HI, I'M KATIE
I'M A FIRM BELIEVER THAT SHOES CAN CHANGE YOUR LIFE.
In the interest of self-preservation and in defense of my seemingly horrid habit, I'm going to say this: there are far worse problems I could have than my shoe obsession.
Great, now that that's out of the way, let's talk about the problem. No, let's talk about the solution to the problem. We're about to get personal here, so buckle up.
Anxiety is that b*tch you didn't invite to the party
but she showed up anyway.
My anxiety is something that I was born with.

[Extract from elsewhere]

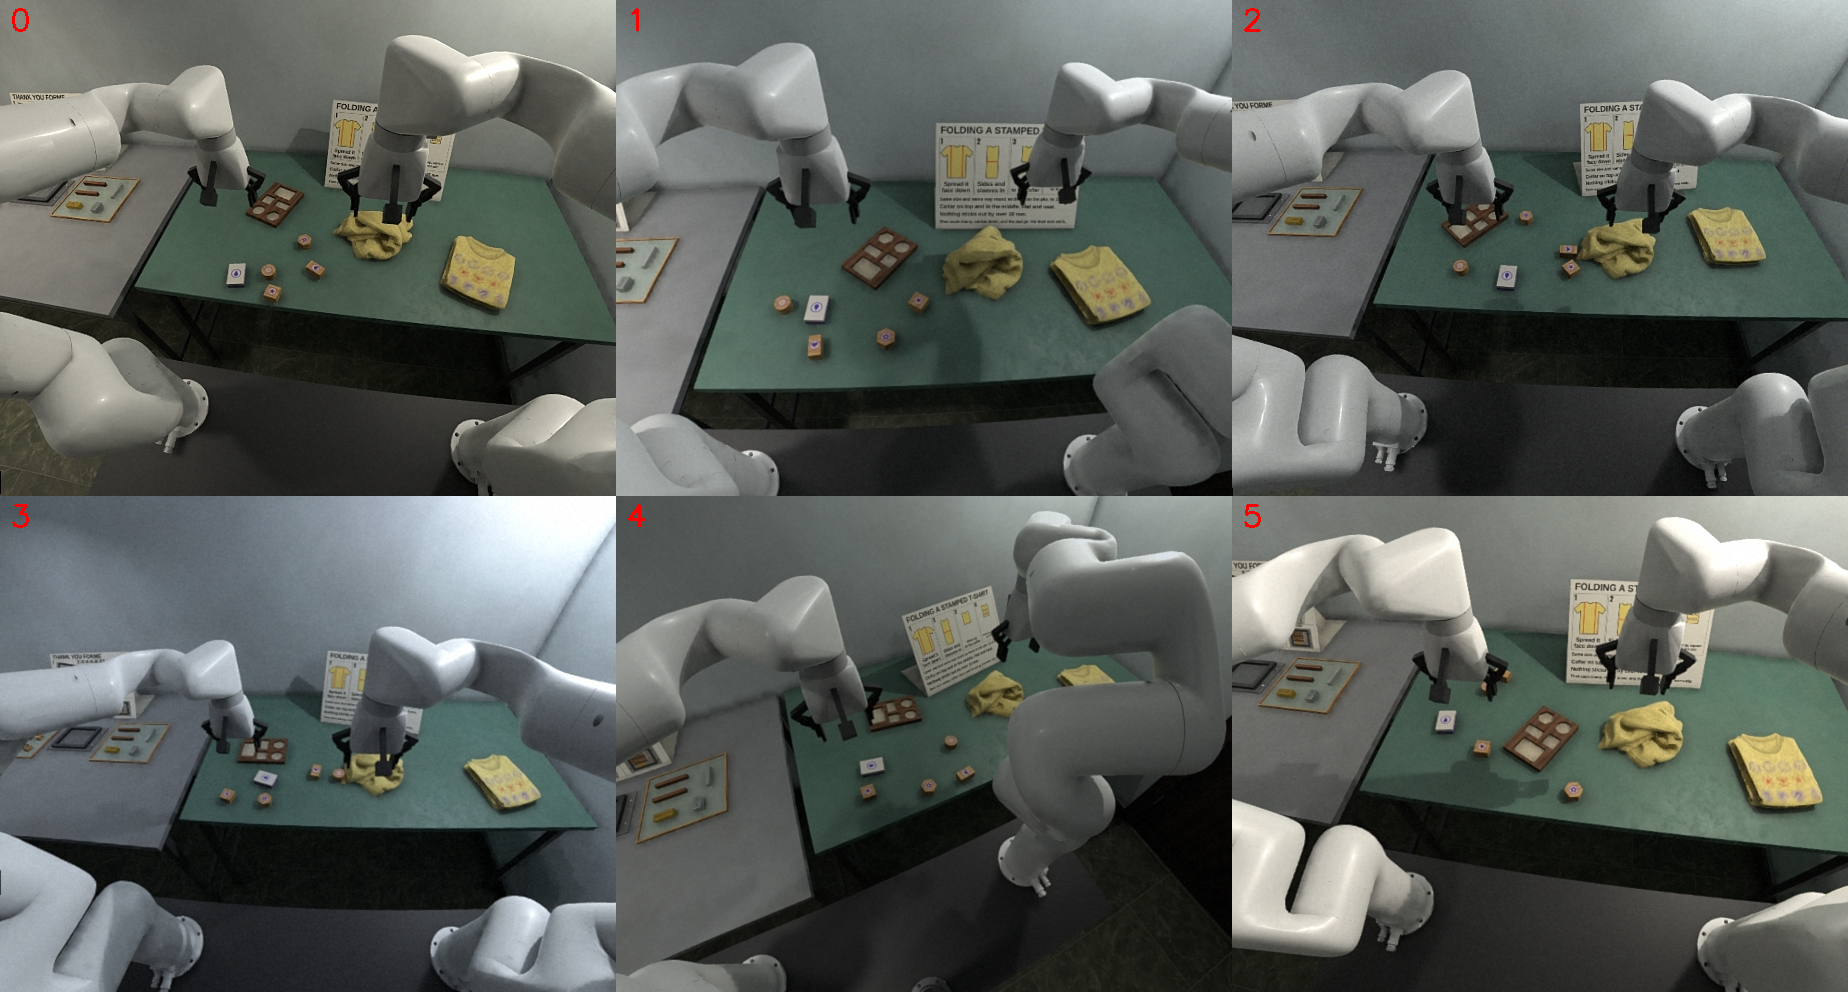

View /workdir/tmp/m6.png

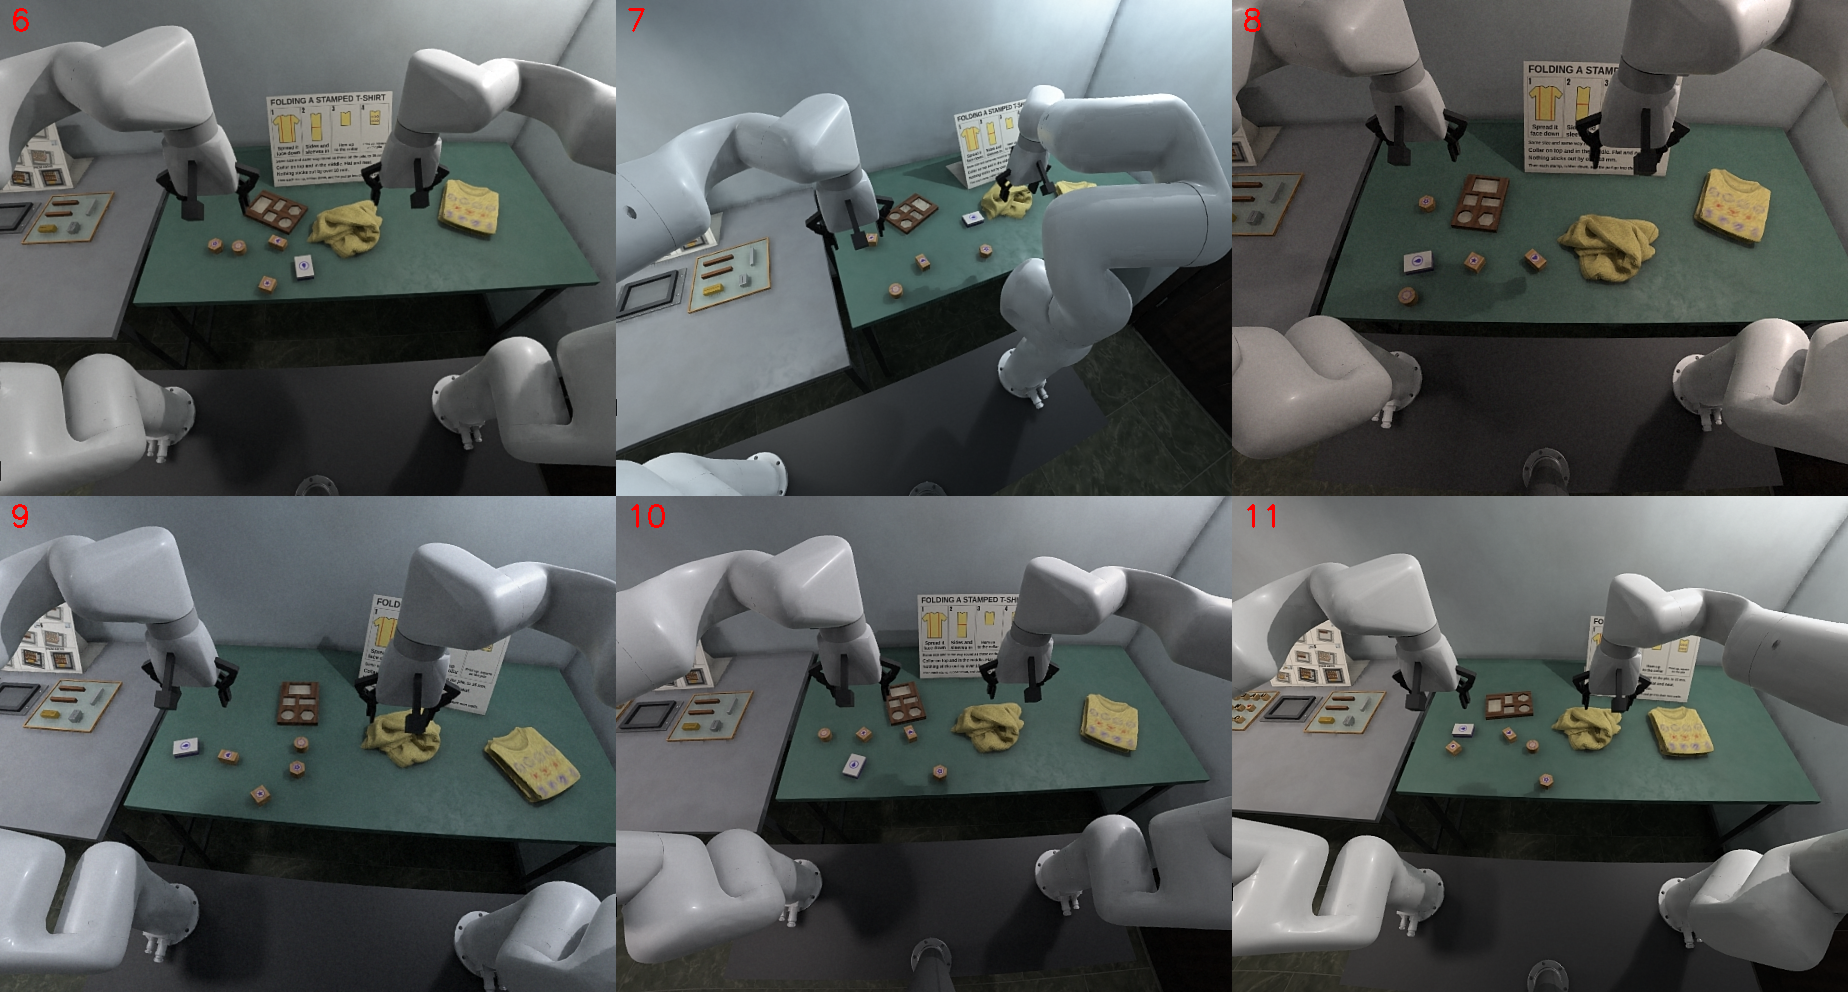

I was always socially anxious as a kid and painfully shy as a result, but my true anxiety disorder didn't manifest until I was in my teens. I was in my sophomore history class the first time that I felt the crippling tightness wrap about my rib cage, which was immediately followed by palpitations that made me think my heart was going to beat its way out of my chest. Before I was able to recognize this sensation as a panic attack, I was convinced that there was something wrong with my heart (which obviously only exacerbated my anxiety). As a 16 year old who knew nothing of coping mechanisms, I turned to my first true loves: books & shoes.
As a newly licensed driver (who was terrified of driving a car) the only places I would willingly go were Barnes & Noble and DSW.
I remember feeling the flutter in my chest settle as I walked up and down the aisles of the shoe store--a feeling I still pursue during bouts of anxiety. Maybe it was a sensory thing. Maybe I found some relief from the different materials and shapes and colors. I felt like Cinderella in a way. If the shoe fit, my day would go from bad to better, proving the old adage that shoes really can change your life.
Okay, maybe I'm speaking in hyperbole, but the moral of the story, at least for me, is this: order the shoes. Why? Because I can. Because ordering a new pair of shoes gives me something to look forward to. Does it completely eliminate the stress in my life? No. But it most definitely helps to qualm the storm of anxiety that pulses through my veins day after day. No matter how you try, you can't always therapy, or meditate, or even medicate your anxiety away. Sometimes you have to take matters into your own hands and prescribe yourself something that truly makes you happy. For me, that's shoes.